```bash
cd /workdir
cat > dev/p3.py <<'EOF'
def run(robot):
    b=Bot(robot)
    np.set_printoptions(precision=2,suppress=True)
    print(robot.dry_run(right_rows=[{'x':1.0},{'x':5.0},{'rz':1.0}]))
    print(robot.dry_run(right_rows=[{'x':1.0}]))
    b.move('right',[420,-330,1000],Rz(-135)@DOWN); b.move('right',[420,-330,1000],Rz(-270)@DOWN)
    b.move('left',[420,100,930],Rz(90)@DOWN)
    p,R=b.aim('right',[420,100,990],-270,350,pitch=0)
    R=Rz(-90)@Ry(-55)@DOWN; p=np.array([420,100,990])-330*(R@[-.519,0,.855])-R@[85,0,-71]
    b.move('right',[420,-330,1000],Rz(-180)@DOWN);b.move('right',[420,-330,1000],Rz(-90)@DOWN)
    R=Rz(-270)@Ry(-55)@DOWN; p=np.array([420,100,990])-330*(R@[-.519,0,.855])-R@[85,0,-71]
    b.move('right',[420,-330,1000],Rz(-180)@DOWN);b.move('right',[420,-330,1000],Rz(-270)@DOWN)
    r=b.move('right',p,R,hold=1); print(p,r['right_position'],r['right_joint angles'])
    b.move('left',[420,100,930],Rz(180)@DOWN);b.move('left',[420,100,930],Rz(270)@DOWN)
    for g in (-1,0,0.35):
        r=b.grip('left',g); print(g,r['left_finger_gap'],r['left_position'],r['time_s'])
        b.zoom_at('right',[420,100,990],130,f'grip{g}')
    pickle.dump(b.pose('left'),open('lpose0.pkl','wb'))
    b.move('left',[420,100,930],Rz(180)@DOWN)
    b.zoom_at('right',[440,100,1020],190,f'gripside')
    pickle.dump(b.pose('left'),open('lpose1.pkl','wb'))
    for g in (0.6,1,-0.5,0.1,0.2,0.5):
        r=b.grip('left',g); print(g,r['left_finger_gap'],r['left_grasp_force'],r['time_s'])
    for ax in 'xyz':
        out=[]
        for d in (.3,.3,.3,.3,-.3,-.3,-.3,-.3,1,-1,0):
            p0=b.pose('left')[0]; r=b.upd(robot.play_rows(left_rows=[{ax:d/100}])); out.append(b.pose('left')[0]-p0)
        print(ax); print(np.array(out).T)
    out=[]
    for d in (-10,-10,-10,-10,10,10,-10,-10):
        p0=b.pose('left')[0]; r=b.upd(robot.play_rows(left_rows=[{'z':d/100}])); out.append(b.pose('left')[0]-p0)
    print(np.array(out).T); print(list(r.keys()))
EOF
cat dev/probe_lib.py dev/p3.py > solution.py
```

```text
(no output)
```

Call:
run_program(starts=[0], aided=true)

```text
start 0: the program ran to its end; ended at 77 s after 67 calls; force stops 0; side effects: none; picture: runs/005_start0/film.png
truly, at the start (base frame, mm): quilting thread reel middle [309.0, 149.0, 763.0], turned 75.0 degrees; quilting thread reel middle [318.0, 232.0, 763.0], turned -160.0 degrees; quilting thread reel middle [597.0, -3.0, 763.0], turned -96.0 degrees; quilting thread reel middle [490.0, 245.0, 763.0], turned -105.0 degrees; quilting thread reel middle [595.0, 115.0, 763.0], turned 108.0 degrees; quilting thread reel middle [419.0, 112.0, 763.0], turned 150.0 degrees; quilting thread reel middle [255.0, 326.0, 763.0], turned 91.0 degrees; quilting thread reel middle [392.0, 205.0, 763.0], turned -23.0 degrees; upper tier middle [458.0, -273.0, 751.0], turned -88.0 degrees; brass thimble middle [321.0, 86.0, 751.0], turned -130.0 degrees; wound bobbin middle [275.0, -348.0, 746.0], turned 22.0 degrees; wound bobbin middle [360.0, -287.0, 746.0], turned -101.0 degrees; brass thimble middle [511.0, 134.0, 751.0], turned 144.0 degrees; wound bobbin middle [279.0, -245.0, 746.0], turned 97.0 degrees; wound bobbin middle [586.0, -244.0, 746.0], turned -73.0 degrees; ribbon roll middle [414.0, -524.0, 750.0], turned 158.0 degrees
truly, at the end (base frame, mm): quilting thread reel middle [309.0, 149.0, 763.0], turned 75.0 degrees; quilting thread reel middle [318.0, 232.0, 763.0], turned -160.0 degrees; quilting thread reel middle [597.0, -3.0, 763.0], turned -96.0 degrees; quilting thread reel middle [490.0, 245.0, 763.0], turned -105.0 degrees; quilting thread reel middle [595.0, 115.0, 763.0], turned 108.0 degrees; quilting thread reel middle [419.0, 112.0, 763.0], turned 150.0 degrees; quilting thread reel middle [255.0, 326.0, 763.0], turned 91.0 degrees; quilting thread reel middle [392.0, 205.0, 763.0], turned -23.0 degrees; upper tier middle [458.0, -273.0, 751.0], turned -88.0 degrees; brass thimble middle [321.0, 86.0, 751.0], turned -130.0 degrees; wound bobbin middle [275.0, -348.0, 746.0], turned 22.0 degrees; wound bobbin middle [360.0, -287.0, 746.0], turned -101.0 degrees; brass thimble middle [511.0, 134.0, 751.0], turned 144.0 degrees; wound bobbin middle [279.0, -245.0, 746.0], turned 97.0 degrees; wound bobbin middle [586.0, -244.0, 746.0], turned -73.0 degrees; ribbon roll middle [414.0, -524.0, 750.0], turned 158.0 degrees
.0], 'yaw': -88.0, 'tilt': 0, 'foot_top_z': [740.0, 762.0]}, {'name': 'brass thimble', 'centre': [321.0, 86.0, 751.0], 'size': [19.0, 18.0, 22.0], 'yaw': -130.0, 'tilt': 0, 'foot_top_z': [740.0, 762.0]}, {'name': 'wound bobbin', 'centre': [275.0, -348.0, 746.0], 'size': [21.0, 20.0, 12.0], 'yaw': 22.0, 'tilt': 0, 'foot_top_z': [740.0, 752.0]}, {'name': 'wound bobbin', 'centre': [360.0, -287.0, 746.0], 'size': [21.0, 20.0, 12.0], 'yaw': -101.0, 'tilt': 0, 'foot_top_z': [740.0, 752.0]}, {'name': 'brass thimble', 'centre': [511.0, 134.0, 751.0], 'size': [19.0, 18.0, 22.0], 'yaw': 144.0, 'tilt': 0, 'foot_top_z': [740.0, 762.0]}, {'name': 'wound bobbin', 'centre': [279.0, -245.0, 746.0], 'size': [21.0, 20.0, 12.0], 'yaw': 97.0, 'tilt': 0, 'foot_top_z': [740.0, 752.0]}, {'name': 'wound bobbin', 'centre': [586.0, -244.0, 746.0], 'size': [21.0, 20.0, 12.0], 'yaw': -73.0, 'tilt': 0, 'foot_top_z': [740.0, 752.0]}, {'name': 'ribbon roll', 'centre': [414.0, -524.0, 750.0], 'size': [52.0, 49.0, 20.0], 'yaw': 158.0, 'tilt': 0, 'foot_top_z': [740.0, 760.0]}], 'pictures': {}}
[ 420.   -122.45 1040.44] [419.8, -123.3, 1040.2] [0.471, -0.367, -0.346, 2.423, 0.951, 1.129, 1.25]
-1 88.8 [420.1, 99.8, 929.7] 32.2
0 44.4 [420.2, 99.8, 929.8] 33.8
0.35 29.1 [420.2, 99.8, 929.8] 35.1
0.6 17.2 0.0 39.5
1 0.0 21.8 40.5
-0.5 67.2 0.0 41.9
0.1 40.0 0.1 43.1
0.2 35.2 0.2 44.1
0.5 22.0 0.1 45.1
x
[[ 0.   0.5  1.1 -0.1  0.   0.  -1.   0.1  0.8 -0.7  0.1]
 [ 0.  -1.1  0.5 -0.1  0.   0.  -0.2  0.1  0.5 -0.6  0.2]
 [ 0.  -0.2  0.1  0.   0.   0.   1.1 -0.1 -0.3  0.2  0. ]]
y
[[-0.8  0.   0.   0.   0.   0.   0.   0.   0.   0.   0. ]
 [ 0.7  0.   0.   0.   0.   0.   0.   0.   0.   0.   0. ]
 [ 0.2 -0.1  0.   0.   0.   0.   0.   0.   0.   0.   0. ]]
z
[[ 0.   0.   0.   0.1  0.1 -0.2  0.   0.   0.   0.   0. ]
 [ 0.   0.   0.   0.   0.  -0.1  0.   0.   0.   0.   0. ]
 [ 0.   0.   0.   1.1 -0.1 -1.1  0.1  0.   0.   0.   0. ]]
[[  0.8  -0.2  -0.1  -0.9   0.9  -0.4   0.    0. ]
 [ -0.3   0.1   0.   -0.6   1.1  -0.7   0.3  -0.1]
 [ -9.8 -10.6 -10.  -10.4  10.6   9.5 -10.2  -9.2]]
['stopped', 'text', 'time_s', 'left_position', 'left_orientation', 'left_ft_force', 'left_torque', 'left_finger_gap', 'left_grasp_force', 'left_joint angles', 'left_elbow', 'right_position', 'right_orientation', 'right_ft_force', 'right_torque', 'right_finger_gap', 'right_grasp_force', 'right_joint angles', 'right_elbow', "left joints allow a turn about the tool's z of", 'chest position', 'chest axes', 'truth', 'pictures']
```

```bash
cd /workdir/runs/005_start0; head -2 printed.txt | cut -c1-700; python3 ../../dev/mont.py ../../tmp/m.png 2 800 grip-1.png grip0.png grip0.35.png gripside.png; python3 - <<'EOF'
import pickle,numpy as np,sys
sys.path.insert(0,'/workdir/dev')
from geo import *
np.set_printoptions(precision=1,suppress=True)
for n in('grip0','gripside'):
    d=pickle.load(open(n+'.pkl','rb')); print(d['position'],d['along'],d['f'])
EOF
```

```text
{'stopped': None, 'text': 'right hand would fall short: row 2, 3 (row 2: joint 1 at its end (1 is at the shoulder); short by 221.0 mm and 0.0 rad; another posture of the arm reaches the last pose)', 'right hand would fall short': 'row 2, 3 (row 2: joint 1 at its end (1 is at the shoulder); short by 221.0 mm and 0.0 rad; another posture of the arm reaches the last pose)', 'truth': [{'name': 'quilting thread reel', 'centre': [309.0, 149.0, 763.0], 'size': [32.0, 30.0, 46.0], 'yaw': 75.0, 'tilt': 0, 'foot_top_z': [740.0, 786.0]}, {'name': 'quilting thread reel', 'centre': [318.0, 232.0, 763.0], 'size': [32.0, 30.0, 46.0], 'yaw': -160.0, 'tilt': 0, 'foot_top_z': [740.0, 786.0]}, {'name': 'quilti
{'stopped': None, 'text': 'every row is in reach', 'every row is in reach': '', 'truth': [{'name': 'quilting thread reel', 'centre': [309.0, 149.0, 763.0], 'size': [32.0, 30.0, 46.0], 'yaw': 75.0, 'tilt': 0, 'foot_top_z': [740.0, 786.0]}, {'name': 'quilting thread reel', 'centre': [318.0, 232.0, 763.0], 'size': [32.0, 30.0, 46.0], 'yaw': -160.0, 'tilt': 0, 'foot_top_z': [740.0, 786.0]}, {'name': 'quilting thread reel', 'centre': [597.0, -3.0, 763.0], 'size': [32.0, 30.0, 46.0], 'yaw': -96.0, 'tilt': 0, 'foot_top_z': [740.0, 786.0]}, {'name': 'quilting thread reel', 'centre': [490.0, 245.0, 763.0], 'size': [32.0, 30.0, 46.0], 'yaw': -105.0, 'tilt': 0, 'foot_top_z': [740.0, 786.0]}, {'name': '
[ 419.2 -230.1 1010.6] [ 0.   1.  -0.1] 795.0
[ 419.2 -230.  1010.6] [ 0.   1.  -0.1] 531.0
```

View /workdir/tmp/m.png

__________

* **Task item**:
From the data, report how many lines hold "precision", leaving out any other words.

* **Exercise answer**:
2